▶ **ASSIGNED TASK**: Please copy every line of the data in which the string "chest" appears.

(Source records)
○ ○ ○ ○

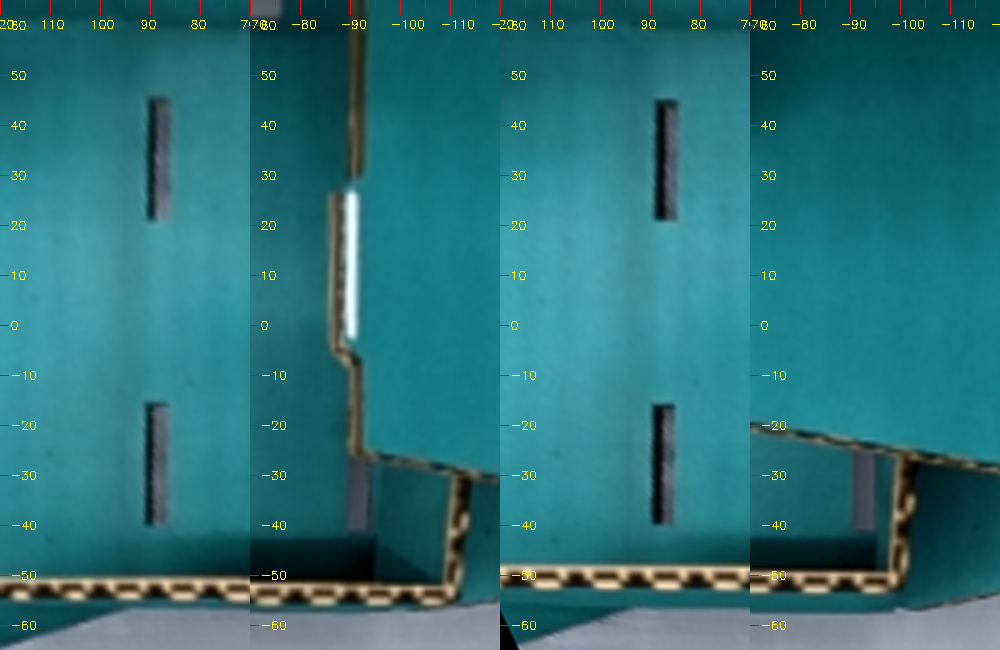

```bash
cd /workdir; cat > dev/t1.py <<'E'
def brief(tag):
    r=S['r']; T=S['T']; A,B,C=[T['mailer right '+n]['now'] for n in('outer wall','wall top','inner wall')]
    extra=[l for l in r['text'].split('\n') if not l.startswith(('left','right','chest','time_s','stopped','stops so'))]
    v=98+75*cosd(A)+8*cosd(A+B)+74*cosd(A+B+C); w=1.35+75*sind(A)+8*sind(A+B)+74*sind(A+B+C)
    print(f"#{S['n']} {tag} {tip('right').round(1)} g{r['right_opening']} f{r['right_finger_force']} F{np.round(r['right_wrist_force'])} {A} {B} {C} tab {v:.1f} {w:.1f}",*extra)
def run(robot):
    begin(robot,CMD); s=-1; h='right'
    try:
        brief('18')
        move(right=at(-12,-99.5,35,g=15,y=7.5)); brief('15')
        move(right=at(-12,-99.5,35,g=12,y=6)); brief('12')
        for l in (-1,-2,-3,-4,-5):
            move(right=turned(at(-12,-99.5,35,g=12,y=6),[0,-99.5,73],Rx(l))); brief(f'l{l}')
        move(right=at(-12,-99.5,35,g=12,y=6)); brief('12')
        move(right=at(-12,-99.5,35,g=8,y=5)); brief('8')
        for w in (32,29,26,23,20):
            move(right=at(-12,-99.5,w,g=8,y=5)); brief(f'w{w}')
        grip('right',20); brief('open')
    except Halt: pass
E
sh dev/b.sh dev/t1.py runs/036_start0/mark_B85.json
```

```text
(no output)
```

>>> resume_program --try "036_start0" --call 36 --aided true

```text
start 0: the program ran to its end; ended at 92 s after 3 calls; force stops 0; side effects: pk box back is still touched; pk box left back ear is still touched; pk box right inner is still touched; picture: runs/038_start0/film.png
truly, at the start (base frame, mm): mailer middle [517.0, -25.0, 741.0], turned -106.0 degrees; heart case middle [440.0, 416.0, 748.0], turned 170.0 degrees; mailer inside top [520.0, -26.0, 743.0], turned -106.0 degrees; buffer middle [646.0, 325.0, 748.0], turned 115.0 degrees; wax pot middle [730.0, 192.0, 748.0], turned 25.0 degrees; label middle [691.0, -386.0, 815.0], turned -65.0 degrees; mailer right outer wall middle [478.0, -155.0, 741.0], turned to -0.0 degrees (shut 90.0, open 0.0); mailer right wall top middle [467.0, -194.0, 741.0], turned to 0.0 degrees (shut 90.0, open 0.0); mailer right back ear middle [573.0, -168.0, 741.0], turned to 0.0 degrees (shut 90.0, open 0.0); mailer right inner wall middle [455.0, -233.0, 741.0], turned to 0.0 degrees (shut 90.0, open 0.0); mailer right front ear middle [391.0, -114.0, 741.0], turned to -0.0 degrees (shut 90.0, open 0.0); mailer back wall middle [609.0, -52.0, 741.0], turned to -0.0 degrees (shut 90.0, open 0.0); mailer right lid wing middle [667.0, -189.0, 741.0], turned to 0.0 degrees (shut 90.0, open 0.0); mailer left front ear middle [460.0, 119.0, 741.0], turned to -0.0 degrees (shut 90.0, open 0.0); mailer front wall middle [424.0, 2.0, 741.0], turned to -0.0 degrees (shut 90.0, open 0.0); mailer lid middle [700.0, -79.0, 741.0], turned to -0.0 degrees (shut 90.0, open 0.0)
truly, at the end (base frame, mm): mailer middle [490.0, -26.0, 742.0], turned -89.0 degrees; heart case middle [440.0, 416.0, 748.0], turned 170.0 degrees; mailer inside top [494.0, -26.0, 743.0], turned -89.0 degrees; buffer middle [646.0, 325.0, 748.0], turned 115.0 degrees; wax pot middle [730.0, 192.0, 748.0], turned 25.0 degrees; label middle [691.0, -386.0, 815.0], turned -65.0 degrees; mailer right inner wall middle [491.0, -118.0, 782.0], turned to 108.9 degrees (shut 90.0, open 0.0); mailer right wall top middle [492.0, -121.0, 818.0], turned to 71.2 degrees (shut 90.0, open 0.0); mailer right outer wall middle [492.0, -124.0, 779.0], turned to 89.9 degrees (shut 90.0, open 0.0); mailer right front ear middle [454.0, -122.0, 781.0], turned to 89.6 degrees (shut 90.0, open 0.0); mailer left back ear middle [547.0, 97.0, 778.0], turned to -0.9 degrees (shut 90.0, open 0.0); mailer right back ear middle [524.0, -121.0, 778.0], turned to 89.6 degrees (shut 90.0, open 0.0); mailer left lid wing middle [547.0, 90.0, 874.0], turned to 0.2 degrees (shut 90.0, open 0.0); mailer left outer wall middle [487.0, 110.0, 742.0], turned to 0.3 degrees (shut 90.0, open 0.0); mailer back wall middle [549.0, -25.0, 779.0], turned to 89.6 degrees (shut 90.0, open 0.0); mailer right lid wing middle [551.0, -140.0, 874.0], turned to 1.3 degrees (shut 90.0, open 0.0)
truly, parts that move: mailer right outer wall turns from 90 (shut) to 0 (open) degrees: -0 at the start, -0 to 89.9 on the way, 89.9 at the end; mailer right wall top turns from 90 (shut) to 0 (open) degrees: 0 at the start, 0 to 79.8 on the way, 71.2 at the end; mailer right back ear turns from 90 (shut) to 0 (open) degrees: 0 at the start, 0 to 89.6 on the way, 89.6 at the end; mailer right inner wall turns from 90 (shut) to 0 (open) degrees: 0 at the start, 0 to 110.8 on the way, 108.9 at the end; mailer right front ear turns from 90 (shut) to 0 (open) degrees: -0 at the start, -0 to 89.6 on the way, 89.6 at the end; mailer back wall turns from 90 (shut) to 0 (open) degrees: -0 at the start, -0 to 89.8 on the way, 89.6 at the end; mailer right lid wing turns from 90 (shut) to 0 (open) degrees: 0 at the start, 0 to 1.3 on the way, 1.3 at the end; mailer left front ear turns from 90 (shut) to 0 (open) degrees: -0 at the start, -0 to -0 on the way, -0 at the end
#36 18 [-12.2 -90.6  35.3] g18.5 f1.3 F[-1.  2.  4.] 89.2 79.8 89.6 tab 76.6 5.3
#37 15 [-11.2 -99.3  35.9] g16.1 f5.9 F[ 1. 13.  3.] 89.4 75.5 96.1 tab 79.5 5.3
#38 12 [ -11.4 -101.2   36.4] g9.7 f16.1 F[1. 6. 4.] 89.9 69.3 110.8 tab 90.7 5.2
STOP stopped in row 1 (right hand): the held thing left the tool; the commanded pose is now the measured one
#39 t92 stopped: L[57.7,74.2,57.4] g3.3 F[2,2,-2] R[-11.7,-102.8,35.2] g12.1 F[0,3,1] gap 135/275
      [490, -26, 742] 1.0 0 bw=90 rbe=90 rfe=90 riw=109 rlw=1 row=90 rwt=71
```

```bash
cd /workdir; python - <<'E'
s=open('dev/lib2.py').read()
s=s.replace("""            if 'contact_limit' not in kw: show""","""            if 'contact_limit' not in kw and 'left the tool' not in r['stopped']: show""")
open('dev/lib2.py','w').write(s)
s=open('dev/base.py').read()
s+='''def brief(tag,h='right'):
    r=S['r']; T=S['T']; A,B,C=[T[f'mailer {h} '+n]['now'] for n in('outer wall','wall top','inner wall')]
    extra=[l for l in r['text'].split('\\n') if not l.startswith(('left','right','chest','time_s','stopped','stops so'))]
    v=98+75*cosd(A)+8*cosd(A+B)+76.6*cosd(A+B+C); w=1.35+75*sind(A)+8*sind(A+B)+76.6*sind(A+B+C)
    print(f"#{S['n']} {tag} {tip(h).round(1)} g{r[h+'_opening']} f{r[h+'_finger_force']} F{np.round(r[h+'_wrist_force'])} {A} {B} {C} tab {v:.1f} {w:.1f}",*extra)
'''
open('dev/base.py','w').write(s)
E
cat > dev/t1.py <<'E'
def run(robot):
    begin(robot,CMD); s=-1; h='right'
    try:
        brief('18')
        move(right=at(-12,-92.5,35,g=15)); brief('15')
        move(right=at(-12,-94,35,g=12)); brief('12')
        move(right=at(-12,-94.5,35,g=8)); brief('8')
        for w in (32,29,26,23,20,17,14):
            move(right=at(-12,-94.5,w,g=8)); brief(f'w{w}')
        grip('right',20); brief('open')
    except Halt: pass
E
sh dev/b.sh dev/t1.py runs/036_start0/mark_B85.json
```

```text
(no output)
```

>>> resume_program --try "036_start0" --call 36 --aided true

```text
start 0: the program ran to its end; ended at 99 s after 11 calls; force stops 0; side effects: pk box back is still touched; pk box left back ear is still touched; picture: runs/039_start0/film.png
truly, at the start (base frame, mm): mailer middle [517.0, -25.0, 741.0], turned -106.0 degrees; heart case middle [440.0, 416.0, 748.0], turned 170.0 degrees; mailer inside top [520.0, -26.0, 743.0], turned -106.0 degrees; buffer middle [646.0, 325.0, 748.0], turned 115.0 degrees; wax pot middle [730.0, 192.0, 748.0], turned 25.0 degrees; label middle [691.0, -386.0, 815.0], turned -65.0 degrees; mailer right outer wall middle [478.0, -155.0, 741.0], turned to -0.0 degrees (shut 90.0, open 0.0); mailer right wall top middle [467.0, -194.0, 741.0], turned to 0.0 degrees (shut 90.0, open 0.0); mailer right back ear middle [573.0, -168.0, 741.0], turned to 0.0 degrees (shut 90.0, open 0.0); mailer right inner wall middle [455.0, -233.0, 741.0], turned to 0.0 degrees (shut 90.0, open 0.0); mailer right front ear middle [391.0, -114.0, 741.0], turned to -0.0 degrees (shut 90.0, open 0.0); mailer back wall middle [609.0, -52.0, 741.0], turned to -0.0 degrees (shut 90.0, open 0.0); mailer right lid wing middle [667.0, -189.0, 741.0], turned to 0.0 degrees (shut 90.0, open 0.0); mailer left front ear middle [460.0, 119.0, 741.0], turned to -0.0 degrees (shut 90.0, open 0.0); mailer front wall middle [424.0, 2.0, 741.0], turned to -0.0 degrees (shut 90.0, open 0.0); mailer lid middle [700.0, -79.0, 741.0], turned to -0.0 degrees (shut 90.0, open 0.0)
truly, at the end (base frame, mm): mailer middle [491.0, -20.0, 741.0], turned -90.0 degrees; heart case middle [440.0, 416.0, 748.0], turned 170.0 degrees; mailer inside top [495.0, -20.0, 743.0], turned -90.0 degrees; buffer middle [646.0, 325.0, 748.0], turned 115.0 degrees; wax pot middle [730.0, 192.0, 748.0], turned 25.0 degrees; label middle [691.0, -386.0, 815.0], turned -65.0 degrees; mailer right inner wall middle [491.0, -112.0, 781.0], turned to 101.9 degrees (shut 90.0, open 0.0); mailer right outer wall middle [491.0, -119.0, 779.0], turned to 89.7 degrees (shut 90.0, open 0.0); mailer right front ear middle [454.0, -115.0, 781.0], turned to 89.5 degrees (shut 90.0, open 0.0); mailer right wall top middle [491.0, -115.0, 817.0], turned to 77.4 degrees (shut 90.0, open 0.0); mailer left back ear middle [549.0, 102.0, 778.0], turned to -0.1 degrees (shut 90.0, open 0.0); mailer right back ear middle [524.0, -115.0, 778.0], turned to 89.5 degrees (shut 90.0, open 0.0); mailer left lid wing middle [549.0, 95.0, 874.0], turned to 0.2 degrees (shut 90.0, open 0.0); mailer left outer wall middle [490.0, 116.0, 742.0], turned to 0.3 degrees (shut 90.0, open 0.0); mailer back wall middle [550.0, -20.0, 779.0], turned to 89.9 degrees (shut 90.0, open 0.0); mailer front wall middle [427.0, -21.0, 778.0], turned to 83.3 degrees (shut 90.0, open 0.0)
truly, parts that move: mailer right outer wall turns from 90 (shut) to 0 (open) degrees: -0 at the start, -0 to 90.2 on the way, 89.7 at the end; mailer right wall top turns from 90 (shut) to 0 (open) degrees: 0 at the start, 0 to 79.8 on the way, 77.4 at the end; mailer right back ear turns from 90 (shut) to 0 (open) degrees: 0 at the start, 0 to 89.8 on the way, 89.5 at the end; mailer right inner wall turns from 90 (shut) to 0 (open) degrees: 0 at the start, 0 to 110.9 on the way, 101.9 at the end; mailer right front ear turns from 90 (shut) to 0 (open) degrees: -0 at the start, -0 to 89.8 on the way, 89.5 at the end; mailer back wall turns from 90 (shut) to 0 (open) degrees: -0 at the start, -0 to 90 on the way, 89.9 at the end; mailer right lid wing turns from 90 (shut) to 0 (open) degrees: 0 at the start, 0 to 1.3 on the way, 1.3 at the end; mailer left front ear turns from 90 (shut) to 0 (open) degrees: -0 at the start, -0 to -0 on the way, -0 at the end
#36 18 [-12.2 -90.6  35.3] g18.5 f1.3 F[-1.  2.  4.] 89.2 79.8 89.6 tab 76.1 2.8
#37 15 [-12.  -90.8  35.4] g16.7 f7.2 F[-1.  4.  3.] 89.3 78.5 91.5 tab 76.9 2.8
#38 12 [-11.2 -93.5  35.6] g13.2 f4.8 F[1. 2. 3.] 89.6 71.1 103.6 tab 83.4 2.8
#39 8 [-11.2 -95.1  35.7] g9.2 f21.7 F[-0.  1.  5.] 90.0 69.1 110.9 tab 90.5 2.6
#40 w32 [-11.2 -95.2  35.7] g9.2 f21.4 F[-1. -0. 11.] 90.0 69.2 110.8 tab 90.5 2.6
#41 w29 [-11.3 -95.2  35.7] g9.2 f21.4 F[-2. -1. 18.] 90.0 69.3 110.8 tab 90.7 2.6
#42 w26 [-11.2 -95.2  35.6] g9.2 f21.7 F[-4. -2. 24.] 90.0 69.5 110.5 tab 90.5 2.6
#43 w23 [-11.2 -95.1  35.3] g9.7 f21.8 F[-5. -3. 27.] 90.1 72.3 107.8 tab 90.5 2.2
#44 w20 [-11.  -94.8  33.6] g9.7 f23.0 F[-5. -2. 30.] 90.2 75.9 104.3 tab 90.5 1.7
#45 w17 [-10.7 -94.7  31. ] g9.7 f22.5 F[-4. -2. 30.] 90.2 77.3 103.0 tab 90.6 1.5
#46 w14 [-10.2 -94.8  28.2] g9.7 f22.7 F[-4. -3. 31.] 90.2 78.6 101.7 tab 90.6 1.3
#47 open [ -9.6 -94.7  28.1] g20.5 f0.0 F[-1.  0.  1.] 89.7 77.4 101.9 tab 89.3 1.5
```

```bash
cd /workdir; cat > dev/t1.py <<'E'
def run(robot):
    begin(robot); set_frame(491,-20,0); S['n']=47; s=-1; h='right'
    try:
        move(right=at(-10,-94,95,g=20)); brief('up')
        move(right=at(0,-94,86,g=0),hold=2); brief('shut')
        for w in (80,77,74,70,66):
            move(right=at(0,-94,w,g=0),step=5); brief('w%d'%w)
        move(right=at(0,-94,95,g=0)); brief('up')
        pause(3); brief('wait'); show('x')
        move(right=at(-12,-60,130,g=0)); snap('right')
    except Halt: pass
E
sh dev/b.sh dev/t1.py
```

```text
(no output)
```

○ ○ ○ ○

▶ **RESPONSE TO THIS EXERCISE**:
    extra=[l for l in r['text'].split('\n') if not l.startswith(('left','right','chest','time_s','stopped','stops so'))]
    extra=[l for l in r['text'].split('\\n') if not l.startswith(('left','right','chest','time_s','stopped','stops so'))]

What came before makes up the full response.